11 September 2012
4 - 5pm
Venue: Ground Floor Seminar Room (G010), UniServices House, 70 Symonds Street, Auckland
A Bioengineering PhD Exit Seminar by Yikan Wang, Auckland Bioengineering Institute
Microarray-based gene expression profiling, and more recently RNA-Seq, have been widely used in cancer research and have provided valuable insights into the molecular mechanisms underlying cancer.

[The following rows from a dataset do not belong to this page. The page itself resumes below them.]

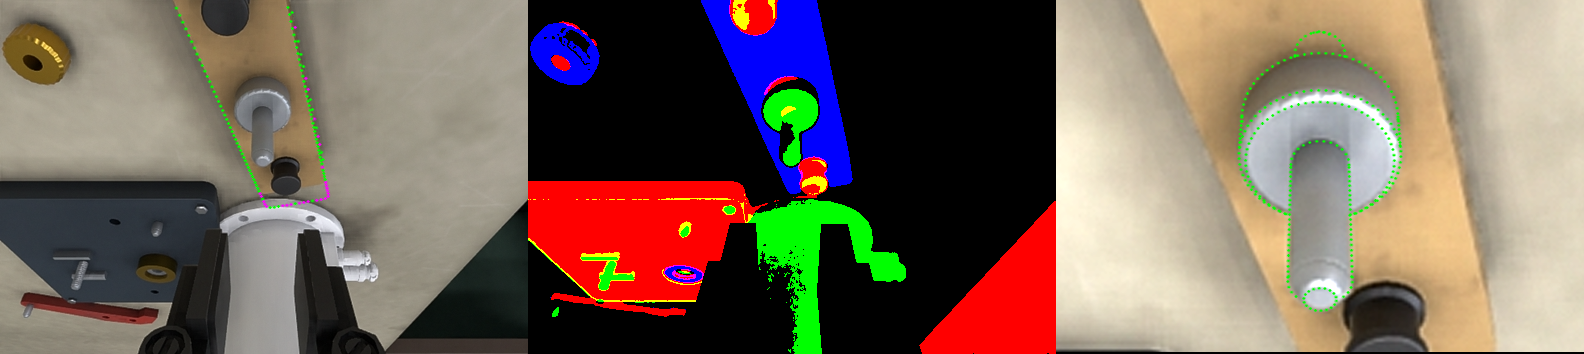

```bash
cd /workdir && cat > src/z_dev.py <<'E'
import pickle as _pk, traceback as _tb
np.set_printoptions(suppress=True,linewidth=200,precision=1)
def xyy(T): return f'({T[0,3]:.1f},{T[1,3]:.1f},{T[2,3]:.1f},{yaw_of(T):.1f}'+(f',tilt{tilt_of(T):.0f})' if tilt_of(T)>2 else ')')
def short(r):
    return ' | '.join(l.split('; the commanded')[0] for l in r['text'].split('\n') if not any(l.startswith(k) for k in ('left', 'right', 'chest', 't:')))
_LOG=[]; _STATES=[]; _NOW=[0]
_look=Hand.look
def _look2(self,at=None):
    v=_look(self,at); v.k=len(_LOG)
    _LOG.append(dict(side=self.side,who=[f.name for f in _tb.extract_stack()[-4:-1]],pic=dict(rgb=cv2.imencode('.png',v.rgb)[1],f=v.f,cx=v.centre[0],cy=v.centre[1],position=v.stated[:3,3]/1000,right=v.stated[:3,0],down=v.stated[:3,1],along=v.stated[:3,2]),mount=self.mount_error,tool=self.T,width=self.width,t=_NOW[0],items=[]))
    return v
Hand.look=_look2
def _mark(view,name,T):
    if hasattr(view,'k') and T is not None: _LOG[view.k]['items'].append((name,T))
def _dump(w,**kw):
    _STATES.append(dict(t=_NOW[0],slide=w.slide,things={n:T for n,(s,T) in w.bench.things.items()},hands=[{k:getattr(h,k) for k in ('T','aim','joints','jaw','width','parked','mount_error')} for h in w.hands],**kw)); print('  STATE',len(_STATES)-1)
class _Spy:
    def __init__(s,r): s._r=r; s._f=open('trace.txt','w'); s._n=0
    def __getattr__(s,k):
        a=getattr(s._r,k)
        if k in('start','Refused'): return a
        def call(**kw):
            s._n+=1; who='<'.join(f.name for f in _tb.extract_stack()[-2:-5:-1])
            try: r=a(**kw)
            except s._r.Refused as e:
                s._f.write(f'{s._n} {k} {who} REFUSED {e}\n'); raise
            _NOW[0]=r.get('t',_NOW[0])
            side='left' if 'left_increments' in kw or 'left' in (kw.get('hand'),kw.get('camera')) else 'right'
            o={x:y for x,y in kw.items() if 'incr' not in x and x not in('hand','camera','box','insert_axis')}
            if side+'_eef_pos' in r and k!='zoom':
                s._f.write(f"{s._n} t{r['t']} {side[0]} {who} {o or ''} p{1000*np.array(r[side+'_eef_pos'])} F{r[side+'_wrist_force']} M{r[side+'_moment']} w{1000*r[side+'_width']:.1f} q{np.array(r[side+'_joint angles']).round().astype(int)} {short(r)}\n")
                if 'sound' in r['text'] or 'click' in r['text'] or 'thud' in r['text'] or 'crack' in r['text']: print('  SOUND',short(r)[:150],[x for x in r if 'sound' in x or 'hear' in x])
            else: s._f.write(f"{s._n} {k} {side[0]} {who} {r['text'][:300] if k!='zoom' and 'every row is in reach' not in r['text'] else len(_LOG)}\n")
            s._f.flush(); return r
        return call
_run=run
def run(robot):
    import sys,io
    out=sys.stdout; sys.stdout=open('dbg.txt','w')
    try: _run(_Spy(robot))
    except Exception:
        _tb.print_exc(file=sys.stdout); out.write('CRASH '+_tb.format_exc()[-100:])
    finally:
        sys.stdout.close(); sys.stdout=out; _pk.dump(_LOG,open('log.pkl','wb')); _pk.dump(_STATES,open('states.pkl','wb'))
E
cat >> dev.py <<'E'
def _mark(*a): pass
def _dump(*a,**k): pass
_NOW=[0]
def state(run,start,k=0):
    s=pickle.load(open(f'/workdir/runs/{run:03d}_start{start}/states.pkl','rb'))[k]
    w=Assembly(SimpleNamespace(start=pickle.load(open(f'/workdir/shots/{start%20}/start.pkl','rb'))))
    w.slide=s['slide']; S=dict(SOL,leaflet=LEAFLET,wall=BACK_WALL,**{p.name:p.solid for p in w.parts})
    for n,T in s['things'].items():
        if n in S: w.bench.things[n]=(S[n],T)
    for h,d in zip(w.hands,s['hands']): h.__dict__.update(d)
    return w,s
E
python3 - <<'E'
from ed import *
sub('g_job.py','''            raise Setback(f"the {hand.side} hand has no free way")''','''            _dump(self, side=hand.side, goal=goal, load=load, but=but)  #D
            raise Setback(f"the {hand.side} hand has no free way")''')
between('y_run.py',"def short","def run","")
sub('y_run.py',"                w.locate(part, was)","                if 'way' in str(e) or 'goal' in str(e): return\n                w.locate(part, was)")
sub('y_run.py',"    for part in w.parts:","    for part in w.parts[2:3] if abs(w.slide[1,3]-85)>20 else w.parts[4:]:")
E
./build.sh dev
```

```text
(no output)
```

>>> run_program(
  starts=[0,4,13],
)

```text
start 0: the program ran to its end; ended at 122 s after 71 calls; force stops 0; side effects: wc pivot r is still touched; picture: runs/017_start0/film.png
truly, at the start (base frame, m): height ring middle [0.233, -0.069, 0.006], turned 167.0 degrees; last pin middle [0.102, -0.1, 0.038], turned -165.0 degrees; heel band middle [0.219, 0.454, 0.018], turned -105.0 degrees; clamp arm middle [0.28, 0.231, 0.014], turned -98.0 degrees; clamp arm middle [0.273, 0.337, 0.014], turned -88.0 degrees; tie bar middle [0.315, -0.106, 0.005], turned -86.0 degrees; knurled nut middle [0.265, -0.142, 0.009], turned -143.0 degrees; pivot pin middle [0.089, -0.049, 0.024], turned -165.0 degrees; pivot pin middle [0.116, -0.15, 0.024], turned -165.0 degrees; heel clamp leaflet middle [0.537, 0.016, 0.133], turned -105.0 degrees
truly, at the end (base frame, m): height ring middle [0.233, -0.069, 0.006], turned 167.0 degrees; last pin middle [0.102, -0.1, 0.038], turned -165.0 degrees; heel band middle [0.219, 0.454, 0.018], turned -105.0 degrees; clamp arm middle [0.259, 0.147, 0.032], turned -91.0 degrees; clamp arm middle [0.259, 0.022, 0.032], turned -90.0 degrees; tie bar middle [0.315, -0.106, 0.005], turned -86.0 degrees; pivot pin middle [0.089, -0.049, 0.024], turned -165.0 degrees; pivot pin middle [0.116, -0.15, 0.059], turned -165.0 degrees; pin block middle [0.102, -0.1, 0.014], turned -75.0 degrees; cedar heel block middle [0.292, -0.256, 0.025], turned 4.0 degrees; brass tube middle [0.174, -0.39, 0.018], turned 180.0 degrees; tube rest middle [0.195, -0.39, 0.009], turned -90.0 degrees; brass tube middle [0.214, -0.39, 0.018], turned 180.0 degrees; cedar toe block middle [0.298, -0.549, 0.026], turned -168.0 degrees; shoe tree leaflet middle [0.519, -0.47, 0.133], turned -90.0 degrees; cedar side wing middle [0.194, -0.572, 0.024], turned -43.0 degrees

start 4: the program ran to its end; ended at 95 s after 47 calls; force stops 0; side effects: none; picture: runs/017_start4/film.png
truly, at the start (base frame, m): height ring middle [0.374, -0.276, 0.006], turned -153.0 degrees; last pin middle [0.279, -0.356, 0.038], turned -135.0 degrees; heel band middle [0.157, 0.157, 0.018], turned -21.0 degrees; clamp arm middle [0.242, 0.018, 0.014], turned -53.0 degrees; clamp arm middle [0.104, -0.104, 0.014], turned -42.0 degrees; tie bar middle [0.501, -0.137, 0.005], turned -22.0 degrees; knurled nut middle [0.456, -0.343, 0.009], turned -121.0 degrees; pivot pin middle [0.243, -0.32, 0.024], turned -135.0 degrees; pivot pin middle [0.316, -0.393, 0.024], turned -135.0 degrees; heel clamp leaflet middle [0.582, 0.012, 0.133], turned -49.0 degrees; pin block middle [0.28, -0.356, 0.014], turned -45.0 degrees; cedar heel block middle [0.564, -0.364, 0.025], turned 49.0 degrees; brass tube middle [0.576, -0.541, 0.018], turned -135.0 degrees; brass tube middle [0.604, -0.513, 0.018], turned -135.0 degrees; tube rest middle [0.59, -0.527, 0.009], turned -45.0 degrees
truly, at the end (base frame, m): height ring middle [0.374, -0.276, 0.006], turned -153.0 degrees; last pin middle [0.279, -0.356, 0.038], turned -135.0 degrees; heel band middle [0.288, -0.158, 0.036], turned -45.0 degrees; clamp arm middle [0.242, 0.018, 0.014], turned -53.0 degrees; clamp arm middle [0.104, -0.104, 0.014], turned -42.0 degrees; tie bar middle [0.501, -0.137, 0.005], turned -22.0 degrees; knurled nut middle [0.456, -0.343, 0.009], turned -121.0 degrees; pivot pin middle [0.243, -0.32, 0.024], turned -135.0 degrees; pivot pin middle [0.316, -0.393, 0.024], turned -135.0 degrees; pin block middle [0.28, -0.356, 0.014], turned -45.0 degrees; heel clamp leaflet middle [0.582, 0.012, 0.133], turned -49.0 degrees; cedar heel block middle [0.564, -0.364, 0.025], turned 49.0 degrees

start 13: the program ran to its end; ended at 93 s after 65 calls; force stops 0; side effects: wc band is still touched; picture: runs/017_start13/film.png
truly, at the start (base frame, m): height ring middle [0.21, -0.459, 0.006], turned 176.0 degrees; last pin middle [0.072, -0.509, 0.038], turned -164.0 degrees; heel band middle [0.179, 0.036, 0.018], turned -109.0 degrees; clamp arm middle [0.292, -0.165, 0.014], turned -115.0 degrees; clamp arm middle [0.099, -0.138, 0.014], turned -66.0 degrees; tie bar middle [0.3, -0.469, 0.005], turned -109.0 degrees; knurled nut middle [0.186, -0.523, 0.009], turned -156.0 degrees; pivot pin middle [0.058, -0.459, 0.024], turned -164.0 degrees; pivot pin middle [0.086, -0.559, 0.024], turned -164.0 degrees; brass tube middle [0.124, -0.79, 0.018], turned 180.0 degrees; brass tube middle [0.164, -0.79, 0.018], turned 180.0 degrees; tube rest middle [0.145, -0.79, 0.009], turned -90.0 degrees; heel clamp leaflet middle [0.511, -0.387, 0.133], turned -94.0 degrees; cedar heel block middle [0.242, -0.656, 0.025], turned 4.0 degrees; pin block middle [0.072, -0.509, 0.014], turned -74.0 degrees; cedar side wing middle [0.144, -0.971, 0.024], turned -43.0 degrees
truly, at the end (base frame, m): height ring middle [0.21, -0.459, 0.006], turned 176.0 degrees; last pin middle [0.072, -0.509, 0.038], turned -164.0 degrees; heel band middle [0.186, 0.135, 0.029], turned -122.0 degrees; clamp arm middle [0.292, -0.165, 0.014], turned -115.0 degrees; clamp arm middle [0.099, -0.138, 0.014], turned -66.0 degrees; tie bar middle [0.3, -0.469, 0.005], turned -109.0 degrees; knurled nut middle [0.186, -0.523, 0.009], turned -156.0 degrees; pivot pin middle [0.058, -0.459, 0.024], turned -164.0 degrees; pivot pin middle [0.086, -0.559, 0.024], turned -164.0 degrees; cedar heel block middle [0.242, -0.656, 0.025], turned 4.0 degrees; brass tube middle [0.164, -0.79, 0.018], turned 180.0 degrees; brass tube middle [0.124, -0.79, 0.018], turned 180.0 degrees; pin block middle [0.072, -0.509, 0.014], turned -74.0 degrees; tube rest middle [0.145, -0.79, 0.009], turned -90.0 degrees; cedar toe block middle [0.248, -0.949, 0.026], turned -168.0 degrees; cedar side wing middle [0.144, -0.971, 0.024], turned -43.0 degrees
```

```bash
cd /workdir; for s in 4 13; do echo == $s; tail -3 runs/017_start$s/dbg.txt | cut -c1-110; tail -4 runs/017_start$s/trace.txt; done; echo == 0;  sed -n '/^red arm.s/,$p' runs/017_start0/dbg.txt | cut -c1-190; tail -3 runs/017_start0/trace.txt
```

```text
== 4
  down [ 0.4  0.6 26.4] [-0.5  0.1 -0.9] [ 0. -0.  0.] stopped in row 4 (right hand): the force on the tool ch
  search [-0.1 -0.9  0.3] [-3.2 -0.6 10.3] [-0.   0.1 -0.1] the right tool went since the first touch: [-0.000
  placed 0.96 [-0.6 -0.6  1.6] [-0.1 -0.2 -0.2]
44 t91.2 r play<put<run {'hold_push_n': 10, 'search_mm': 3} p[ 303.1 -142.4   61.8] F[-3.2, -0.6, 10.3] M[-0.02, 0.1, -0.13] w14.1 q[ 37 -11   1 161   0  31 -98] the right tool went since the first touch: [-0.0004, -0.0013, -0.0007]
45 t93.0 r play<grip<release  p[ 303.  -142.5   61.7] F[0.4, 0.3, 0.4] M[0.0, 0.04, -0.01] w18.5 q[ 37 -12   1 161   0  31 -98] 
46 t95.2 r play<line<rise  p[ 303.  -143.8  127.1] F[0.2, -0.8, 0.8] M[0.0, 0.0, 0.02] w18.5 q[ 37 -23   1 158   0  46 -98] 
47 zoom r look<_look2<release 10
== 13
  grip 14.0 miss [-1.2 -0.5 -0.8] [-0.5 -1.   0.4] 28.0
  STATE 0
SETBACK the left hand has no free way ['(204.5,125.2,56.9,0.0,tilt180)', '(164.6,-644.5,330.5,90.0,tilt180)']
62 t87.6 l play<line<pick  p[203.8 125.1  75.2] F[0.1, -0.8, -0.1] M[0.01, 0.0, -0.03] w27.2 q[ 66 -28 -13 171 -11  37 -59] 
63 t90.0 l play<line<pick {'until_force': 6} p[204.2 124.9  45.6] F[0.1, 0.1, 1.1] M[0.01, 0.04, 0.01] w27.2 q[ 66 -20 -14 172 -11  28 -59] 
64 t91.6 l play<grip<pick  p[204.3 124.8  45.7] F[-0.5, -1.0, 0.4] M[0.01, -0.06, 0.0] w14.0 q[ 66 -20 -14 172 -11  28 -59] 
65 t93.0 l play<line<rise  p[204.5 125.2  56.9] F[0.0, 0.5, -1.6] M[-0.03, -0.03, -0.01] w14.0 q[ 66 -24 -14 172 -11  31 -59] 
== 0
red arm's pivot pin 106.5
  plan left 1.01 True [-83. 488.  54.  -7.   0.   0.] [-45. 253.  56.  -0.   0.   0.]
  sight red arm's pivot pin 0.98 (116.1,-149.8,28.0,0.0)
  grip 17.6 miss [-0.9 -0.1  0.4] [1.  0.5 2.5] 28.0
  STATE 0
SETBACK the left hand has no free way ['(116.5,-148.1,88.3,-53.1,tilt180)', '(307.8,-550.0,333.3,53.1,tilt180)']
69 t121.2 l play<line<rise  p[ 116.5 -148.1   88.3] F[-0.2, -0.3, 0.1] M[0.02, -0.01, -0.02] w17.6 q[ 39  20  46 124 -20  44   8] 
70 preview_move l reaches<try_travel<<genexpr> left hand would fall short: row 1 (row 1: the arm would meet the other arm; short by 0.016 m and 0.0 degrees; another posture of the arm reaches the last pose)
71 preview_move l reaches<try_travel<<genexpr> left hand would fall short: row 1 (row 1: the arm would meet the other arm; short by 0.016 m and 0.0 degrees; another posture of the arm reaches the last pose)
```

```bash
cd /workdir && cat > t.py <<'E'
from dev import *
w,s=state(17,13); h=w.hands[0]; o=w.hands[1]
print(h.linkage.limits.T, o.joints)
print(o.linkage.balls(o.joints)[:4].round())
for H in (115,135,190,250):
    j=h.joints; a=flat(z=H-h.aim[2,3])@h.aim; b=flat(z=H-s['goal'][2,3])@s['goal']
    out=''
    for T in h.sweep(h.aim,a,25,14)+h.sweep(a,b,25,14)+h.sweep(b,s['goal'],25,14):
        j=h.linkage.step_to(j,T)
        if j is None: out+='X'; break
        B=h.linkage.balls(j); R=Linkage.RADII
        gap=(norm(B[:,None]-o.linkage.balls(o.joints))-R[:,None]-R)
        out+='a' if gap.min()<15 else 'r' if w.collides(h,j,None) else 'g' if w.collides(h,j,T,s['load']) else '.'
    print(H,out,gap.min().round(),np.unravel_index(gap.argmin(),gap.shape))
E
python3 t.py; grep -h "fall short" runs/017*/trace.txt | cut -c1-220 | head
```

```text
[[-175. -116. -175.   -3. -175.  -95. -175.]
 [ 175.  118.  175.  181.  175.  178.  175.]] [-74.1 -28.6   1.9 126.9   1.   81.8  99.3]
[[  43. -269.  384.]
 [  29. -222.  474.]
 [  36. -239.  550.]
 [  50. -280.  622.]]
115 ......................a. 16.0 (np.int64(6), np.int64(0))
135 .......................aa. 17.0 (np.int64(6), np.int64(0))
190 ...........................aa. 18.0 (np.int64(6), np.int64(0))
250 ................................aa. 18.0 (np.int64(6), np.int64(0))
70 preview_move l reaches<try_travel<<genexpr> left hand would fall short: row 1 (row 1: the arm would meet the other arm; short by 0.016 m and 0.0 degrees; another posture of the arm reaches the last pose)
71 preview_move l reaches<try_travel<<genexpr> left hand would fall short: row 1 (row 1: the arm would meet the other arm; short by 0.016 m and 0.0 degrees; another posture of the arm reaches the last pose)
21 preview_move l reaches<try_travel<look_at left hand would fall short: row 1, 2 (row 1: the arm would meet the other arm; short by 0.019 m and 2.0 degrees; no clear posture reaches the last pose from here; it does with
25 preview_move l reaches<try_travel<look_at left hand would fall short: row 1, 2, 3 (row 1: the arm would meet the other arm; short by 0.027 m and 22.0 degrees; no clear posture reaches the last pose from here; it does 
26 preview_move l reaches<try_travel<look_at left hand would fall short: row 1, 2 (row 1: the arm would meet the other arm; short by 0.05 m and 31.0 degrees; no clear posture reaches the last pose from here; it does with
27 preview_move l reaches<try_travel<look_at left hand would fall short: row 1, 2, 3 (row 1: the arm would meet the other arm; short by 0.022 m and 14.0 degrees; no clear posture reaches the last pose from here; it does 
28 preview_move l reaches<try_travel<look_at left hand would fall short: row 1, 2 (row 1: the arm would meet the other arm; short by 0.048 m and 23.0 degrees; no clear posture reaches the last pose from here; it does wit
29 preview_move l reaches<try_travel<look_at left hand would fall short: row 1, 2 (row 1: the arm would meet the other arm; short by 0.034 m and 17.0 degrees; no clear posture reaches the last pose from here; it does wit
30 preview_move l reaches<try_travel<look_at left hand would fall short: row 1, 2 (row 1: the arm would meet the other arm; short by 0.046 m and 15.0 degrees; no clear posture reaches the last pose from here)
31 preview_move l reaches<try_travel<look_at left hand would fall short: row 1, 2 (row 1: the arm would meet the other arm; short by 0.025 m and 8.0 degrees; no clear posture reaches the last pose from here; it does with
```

We proposed data-driven computational models to interpret tumour gene expression information in the context of regulatory network inference, identification of modulators of regulation and tumour classification.
We have: (i) extended a network inference algorithm to reconstruct gene regulatory interactions from the integration of dynamic and steady-state gene expression data; (ii) incorporated combinatorial regulatory interactions into network models for identifying modulators of interactions between transcription factors and their downstream targets; and (iii) provided a bi-clustered molecular-based tumour classification approach to improve prediction of clinical outcome for individual patients.
Gene expression data analyses using these methods have provided additional insights into gene regulatory pathways, regulation of transcriptional activities, and refined tumour subtypes in cancer research. An exciting future challenge will be to improve these models for analysing more advanced high-throughput data, such as RNA-Seq data, proteomic data and DNA methylation data, and to apply them in clinical practice.